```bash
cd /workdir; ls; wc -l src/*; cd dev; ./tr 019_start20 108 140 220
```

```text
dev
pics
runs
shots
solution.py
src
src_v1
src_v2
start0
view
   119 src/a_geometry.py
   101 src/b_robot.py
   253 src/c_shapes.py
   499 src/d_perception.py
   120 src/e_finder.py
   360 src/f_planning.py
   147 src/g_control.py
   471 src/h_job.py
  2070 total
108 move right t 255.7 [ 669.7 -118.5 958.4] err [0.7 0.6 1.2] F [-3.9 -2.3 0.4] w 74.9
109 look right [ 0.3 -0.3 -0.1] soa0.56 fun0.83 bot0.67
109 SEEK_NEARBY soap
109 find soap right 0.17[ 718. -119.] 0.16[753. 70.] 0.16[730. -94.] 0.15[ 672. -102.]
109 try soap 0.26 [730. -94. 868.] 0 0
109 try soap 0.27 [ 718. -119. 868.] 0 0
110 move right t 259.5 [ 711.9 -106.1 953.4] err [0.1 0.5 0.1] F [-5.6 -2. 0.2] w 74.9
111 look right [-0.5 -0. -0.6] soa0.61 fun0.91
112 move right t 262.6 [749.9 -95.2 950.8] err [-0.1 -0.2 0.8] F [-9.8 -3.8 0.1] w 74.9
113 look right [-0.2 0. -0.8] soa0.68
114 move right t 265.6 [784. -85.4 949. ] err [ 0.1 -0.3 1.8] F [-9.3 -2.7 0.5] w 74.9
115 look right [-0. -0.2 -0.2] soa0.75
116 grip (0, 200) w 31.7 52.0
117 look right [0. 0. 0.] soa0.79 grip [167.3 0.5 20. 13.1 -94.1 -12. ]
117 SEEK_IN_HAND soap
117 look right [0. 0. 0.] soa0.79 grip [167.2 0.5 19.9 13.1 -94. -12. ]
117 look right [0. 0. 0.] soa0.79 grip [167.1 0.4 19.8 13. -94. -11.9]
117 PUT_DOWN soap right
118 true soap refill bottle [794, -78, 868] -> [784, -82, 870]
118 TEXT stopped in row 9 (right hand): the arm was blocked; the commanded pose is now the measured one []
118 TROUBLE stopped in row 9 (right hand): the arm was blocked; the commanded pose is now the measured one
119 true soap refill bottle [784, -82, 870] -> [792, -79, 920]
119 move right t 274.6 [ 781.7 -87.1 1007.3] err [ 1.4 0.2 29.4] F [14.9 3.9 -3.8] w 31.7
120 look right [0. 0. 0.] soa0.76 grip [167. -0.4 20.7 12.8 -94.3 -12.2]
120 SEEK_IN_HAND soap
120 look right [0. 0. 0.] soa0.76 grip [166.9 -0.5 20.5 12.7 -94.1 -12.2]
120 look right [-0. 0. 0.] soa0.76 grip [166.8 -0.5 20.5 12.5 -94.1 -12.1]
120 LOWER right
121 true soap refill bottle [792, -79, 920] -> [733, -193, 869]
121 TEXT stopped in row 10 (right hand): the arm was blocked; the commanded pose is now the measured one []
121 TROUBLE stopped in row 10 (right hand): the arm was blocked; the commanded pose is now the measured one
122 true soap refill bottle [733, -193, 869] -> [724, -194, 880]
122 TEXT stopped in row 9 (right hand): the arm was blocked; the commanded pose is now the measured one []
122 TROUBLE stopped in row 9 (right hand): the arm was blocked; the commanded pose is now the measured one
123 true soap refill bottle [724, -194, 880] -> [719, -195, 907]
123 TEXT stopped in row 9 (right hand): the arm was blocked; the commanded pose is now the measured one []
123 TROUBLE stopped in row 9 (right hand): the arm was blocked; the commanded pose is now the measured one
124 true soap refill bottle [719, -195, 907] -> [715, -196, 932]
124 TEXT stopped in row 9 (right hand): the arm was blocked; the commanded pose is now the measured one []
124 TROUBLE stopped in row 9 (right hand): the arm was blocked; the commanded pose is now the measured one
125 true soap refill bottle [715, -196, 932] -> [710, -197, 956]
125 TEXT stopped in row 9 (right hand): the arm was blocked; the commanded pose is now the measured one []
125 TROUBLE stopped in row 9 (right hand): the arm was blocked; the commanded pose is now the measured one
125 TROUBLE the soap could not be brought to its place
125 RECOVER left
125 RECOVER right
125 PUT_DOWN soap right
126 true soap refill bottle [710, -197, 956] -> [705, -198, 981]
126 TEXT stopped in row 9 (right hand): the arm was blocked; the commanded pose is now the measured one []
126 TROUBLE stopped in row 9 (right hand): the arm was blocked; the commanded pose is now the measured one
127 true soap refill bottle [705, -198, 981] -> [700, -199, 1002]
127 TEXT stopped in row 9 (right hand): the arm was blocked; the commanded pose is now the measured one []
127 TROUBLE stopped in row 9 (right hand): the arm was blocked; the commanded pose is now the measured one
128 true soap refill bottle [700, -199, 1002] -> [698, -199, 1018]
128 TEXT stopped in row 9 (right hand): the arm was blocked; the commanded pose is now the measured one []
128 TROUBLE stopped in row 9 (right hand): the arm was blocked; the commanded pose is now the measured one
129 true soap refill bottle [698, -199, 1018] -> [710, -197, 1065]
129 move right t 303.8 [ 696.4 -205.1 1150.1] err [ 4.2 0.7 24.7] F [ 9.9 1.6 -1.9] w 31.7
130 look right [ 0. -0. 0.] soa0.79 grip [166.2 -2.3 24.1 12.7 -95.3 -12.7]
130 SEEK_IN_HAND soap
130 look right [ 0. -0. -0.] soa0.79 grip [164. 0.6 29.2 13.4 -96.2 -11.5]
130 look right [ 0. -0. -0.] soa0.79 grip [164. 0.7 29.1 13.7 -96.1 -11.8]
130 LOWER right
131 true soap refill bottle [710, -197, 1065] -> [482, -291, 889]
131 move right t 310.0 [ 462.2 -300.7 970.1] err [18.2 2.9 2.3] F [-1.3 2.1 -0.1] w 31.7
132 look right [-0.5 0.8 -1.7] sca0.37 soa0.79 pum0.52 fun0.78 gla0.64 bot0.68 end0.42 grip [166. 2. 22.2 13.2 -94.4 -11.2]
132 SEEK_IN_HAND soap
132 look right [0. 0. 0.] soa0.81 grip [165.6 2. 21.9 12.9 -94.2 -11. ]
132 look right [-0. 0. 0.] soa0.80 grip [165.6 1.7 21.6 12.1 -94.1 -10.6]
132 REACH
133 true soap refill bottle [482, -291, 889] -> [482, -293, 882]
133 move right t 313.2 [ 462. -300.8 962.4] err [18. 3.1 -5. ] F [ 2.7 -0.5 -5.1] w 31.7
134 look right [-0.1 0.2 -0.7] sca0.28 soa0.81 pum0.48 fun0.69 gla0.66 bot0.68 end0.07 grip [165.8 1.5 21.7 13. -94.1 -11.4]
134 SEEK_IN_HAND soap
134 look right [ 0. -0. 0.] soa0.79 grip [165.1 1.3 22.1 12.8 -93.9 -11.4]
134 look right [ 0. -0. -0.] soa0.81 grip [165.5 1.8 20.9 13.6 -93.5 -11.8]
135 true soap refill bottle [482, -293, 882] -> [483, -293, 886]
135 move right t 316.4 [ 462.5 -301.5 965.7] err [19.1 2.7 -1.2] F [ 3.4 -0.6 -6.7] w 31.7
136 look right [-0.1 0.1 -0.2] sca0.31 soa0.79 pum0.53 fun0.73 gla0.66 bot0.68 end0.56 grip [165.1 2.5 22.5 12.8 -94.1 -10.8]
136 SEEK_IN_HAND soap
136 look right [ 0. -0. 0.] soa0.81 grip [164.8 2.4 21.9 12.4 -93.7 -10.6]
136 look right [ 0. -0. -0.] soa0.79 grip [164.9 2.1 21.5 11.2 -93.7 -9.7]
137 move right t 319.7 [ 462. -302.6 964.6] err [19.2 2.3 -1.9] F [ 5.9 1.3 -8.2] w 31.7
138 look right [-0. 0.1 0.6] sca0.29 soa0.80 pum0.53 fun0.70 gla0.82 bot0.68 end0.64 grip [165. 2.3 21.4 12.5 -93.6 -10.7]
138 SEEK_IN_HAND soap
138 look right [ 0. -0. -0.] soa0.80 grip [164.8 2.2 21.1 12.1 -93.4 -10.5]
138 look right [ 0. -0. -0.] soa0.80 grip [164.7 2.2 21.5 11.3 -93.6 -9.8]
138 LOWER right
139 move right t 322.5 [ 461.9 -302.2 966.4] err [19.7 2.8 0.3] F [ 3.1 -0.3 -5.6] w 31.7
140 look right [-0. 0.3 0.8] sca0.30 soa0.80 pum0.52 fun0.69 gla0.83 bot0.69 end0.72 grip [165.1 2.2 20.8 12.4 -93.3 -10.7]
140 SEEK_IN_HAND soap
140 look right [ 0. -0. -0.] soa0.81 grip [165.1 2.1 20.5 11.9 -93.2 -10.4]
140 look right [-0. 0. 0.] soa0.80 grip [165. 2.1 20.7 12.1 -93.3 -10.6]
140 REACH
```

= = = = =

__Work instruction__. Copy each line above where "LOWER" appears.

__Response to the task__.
120 LOWER right
130 LOWER right
138 LOWER right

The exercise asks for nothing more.